J’ai été invité par l’association L’Improbable à présenter la biographie de Jacques Roux par Walter Markov. Mon intervention, elle-même introduite par un membre de l’association sera suivie d’un débat avec le public.

Cette rencontre-débat, à laquelle je vous convie avec plaisir, aura lieu le mercredi 10 avril à partir de 18h, 5, place Saint-Jean dans le Vieux Lyon.

Ce sera la dixième intervention que je ferai, seul ou accompagné, sur ce livre, dans des librairies associatives, des locaux et radios militantes, des fêtes populaires ou à l’invitation de groupes politiques.

Pour la première fois de ma vie d’auteur invité (eh! presque 40 ans), j’ai eu la désagréable surprise de constater que le bulletin de l’association invitante – que l’on ne m’avait pas envoyé – ne mentionne même pas mon nom, tandis que l’introducteur, M. Jean-Pierre Rissoan, agrégé de géographie, et comme moi tenancier d’un blogue sur la Révolution, se présente comme le conférencier…
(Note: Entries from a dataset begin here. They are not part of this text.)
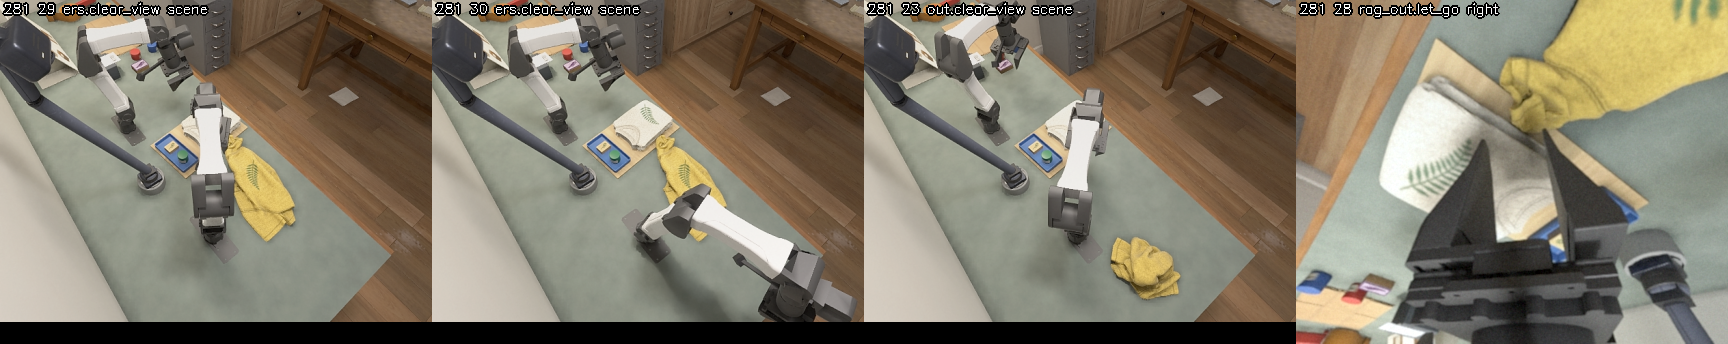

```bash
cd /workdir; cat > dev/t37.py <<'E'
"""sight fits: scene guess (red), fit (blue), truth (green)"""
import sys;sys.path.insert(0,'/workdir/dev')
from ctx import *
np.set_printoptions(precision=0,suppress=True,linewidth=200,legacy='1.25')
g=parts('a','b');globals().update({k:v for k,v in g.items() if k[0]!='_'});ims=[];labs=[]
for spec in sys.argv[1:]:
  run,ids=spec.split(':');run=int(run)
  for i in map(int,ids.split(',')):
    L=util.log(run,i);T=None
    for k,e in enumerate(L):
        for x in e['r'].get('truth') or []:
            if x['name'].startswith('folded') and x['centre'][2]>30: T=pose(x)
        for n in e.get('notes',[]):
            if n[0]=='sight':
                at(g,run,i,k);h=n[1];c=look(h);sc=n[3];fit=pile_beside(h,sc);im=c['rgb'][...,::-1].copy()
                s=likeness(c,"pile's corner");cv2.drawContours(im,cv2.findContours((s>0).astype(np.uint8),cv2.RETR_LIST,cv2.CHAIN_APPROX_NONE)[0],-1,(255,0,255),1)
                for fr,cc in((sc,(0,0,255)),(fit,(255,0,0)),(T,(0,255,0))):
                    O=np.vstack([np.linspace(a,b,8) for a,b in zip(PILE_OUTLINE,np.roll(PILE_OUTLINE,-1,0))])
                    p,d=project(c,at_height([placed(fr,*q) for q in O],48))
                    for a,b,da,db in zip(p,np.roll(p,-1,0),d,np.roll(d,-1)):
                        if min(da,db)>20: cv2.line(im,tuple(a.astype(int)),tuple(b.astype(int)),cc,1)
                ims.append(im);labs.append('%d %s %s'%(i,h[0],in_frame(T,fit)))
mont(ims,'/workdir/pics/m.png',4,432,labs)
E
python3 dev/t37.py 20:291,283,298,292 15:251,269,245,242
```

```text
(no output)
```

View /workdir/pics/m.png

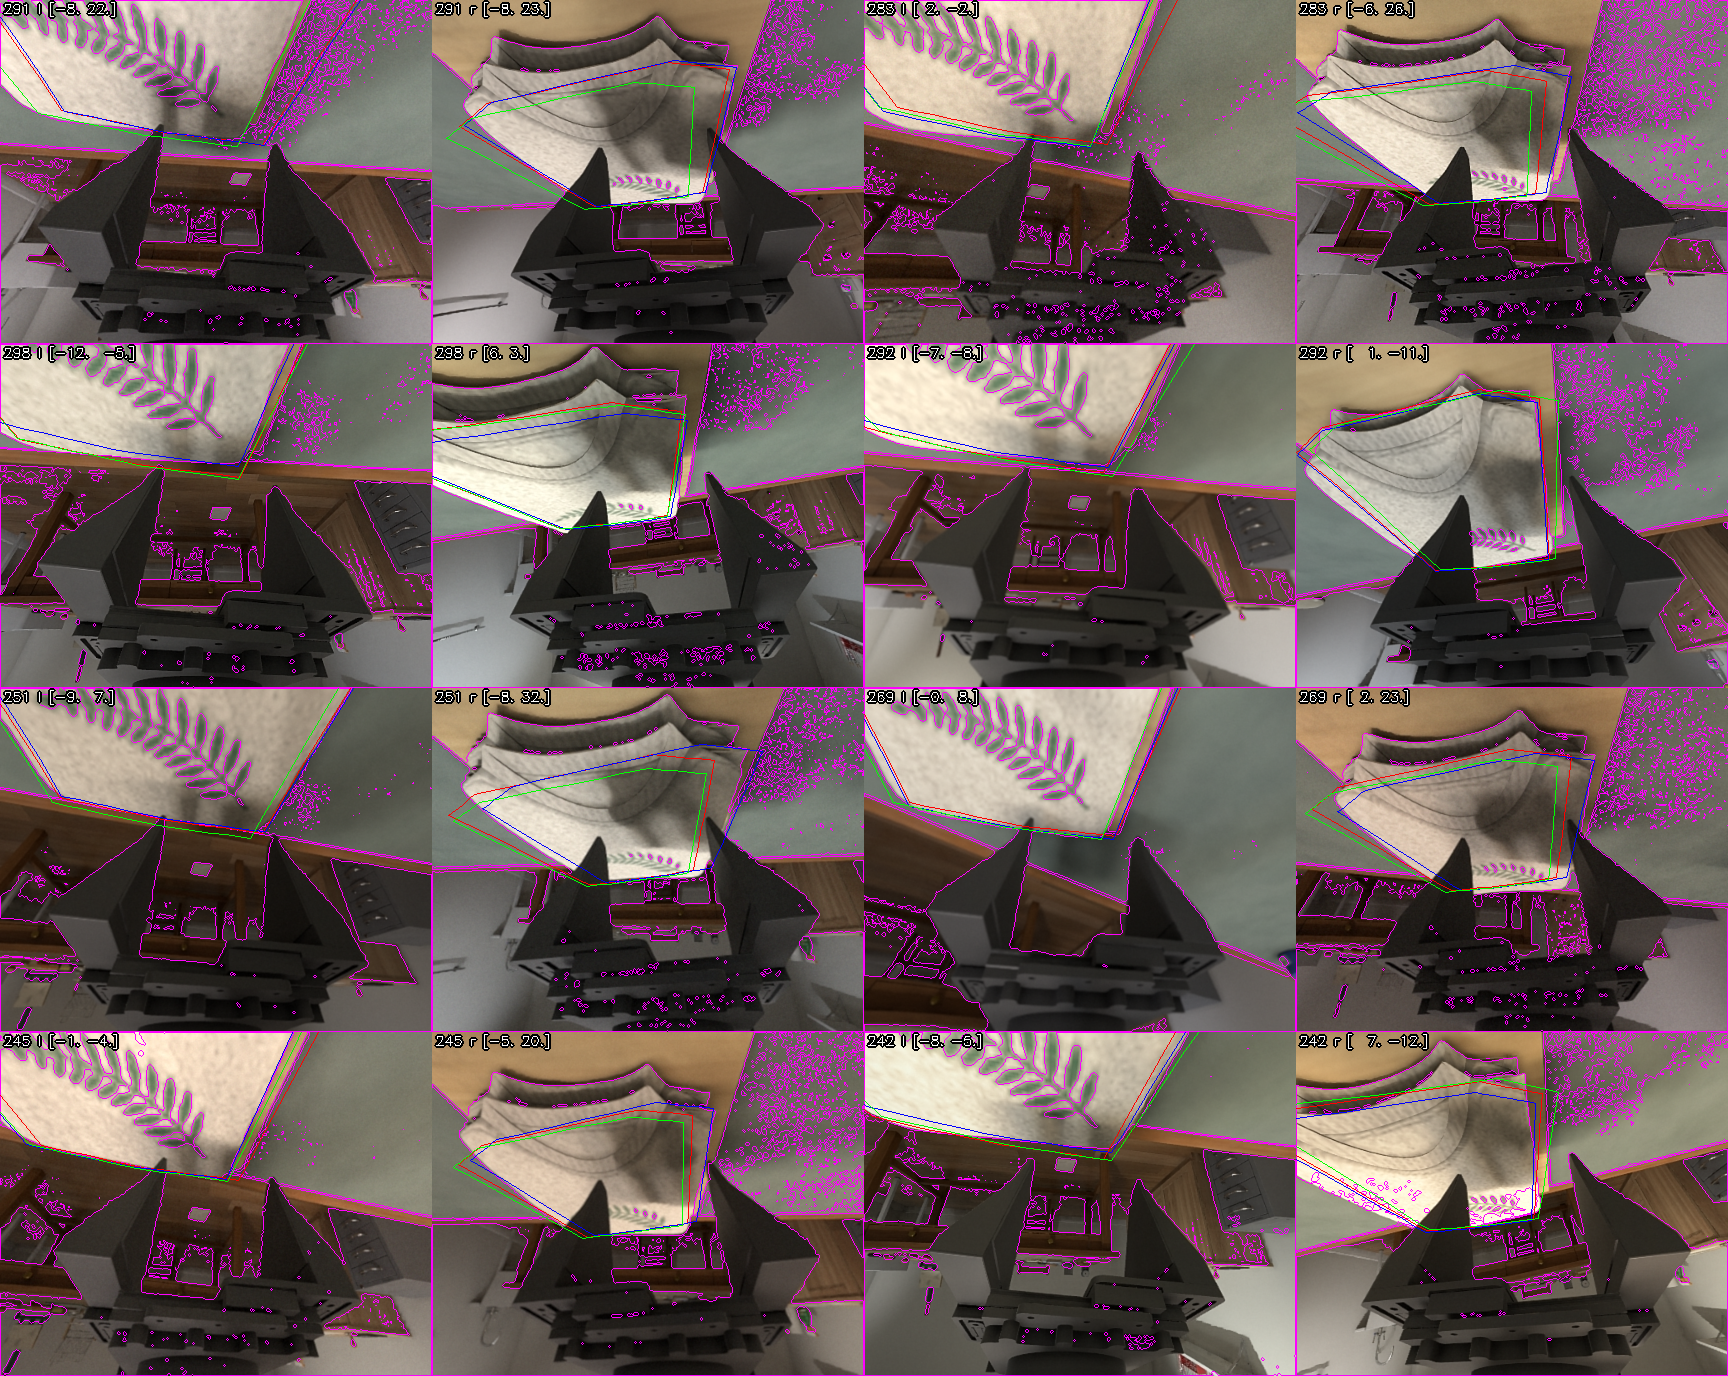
On m’assure par ailleurs qu’il s’agit d’un déplorable malentendu dont M. Rissoan aura tout loisir de s’excuser le 10 avril.

J’en prends acte et reproduis donc ci-après le texte d’introduction de l’intéressé, tout à fait propice à alimenter la discussion à venir, et dont je le remercie.

Cliquez sur les illustrations pour les AGRANDIR.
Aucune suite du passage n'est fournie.